Various aspects of ground engineering with granular piles/stone columns for loose saturated sands subjected to seismic loading were discussed in this paper. Discussion on the liquefaction associated with loose sand deposits under saturated conditions along with the outlines of the recent developments on the application of granular inclusions in the form of stone columns/granular piles as general ground improvement method as well as seismic hazard mitigation measure were presented.

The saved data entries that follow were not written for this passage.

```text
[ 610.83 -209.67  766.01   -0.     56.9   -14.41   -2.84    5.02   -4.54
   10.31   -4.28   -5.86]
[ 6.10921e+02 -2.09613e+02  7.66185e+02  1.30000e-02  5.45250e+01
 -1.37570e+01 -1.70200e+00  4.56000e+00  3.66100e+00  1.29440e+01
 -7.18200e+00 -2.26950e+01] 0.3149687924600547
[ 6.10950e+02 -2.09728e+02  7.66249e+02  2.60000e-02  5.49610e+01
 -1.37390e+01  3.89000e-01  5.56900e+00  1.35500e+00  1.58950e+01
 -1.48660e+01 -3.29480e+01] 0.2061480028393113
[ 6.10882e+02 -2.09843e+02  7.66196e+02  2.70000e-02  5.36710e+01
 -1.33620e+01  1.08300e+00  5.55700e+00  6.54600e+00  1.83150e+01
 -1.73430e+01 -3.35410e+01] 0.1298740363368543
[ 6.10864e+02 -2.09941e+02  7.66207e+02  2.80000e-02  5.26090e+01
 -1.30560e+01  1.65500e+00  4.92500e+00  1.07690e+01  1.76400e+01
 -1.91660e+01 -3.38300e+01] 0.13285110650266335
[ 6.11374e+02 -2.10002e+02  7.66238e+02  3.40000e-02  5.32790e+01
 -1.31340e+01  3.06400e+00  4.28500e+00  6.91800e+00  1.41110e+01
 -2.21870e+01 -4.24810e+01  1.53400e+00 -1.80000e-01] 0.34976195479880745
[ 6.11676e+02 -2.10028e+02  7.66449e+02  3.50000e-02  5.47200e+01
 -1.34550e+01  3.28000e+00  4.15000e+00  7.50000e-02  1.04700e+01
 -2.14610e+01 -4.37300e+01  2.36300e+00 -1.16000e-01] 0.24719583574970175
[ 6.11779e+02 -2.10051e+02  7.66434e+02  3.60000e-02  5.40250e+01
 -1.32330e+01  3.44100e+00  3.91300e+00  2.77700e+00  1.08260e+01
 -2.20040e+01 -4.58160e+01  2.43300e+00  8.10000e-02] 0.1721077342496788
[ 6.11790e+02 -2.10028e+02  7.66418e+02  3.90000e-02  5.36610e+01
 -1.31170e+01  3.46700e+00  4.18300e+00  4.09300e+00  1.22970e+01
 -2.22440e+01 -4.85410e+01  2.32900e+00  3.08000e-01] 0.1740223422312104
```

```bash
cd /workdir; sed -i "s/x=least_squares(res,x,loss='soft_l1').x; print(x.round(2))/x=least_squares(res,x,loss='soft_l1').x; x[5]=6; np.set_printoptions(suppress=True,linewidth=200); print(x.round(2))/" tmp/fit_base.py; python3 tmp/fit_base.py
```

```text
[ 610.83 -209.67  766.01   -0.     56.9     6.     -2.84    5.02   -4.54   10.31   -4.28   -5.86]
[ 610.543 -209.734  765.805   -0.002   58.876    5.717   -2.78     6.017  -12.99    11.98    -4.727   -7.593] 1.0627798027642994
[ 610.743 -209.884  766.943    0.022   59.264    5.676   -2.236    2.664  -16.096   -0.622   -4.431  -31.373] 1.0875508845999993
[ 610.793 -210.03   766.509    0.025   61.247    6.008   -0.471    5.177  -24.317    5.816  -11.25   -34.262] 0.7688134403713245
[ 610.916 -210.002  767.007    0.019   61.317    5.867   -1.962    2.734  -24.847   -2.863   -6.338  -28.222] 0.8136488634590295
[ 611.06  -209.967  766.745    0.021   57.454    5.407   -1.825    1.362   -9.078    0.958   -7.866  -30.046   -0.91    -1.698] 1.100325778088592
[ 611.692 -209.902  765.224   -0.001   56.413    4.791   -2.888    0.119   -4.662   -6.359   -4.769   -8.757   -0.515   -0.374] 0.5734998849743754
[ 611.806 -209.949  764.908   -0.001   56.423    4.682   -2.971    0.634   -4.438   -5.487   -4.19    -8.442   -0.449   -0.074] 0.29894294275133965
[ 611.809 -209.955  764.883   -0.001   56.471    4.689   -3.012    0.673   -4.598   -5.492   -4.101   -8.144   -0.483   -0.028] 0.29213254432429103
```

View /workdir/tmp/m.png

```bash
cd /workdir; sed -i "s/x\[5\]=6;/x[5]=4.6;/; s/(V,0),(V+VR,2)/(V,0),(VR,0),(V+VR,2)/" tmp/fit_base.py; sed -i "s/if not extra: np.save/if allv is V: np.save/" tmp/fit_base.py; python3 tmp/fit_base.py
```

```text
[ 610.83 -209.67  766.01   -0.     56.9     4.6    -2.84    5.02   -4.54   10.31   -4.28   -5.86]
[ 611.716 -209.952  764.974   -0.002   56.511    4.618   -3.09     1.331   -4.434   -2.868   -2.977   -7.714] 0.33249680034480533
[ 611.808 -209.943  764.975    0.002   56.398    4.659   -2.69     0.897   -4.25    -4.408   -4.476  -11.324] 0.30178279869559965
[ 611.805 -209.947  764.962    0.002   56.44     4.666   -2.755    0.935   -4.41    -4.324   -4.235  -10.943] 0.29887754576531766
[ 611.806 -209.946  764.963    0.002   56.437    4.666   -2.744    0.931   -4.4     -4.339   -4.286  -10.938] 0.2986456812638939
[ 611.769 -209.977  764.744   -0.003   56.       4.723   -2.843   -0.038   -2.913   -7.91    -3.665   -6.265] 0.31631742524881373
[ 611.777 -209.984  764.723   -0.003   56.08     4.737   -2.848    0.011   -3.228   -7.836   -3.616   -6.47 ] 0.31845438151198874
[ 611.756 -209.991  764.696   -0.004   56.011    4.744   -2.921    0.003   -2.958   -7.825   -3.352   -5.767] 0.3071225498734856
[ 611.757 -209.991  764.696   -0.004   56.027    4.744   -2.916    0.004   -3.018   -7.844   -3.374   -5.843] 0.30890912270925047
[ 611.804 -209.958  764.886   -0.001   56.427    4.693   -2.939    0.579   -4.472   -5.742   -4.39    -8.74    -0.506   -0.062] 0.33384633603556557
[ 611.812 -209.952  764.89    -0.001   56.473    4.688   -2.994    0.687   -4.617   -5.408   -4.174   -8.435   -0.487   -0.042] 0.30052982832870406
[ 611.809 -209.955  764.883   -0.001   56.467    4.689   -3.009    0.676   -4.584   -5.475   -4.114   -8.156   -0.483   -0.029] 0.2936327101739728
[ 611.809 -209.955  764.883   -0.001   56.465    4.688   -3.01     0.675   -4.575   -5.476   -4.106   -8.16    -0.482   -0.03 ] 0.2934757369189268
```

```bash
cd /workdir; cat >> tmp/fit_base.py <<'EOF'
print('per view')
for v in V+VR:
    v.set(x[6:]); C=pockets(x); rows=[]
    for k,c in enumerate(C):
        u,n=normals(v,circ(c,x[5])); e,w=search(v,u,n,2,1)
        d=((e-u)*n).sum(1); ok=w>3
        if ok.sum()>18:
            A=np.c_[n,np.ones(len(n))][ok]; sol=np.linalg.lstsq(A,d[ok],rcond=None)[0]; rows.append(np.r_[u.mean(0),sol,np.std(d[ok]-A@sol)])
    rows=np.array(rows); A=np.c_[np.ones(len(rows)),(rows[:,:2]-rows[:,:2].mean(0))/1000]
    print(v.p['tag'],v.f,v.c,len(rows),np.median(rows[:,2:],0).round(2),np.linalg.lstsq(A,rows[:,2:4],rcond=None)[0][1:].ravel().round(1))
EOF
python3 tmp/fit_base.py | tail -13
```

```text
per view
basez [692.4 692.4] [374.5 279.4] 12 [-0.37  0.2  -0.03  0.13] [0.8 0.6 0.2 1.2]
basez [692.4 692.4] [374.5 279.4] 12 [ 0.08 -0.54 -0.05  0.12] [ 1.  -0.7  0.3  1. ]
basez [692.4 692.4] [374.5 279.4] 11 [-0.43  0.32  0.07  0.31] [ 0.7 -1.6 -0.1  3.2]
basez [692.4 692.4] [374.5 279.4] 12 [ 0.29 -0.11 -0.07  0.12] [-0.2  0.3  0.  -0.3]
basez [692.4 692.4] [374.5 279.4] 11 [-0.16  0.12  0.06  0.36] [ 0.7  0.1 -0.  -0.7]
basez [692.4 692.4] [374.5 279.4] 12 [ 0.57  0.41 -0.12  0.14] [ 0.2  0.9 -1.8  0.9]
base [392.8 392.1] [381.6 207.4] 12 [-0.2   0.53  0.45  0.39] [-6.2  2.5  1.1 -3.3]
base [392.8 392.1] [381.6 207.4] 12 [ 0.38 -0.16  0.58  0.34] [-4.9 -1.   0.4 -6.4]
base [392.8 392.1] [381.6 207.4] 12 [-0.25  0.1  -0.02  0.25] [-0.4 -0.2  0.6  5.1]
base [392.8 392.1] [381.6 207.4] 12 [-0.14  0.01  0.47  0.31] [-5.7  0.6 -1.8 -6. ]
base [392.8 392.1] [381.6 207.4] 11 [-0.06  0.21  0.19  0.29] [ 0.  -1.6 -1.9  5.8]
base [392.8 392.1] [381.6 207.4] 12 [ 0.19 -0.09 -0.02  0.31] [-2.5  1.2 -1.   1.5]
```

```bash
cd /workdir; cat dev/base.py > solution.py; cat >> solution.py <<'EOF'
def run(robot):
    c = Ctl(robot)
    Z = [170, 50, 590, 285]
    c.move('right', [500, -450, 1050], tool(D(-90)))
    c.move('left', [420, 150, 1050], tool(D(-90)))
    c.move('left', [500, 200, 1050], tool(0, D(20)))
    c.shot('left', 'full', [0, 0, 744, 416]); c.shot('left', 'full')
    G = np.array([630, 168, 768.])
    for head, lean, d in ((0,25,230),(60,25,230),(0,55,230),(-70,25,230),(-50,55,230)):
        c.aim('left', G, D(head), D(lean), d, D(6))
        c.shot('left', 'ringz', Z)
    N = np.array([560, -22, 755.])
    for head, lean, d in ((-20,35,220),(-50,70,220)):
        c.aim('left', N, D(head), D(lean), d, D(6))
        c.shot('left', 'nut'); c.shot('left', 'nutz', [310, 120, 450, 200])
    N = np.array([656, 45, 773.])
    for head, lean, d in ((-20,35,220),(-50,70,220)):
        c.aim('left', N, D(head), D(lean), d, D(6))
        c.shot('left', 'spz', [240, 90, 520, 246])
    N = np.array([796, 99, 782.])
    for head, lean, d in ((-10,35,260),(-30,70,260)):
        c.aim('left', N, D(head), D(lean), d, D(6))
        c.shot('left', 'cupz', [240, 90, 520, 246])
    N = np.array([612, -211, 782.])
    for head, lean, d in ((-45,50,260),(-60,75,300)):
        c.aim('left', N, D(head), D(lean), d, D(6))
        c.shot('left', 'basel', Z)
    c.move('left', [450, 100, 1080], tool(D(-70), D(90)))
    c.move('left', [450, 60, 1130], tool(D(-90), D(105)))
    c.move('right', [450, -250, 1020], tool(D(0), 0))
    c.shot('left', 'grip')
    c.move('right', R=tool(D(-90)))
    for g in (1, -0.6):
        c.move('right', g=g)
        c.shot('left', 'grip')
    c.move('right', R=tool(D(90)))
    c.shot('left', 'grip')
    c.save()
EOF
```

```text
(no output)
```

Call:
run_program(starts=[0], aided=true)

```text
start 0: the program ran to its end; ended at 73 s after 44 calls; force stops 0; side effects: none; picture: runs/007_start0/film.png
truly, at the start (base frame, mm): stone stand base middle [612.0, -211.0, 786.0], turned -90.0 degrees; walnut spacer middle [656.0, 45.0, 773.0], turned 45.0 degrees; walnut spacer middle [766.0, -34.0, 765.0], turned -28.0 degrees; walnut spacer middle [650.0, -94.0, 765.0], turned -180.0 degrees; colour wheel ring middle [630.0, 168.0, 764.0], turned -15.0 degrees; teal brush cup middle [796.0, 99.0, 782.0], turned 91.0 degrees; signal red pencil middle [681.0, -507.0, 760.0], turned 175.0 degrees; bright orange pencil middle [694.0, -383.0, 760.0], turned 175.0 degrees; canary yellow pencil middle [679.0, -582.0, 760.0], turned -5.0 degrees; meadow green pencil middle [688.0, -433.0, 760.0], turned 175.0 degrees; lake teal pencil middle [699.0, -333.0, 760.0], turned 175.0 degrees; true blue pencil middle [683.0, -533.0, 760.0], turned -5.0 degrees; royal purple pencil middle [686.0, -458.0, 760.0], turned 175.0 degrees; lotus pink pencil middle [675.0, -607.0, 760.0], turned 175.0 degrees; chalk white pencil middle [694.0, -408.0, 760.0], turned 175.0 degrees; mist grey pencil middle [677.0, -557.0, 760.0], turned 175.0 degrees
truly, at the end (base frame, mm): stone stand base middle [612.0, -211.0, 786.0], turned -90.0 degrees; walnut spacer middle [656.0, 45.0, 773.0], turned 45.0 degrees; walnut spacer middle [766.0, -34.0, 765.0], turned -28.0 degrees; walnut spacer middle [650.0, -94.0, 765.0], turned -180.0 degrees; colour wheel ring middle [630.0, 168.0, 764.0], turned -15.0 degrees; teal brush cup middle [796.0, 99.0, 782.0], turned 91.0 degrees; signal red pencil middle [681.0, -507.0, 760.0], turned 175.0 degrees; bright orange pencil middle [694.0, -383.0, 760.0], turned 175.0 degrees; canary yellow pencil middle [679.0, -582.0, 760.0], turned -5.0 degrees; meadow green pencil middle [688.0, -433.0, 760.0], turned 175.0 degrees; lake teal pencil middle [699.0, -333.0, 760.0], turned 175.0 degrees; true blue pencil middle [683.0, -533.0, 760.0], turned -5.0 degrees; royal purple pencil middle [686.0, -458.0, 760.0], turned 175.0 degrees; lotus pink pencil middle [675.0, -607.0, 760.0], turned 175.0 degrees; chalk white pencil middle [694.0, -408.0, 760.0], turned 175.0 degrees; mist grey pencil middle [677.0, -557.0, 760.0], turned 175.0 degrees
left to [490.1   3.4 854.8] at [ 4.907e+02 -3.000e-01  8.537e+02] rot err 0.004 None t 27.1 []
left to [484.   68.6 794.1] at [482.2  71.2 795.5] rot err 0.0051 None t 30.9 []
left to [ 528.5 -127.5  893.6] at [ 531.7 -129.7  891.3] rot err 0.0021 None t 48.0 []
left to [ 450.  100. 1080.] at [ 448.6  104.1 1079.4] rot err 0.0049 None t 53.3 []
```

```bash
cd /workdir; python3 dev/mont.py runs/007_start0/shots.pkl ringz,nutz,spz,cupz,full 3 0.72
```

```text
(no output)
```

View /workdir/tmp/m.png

In general, the design of granular piles for liquefaction mitigation is commonly done using the design charts developed based on analytical model representing pore pressure generation and dissipation considering various effects. Hence various developments in the concepts of the analytical model are briefly discussed. Densification, dilation and soil fabric evolution effects are the recent new considerations in the analysis of pore water pressure generation and dissipation. This paper combined the soil fabric evolution effect and the densification effect in analyzing the pore pressures for the granular pile reinforced ground. The results indicated that densification effect alone raised the maximum pore water pressure by about 30 % and soil fabric effect alone reduced the maximum pore water pressure by about 32 %; whereas the combined effects effectively reduced the same by about 17 %. New design curves were presented considering the soil fabric effect and densification effect and compared with the original Seed and Booker design curves. In reality various mechanisms work together during the seismic loading in ground, improved with installation of granular inclusions. It is recommended to use the combined effect in the analysis and design of granular inclusions as seismic risk mitigation elements. The main limitation of this analytical model is the representation of typical random earthquake loading condition to equivalent uniform harmonic loading conditions. Design earthquake magnitude and the corresponding peak ground acceleration are to be used for selecting the suitable number of cycles (both total no. of cycles and no. of cycles required for liquefaction) and duration for the design. The design example presented above illustrates the same.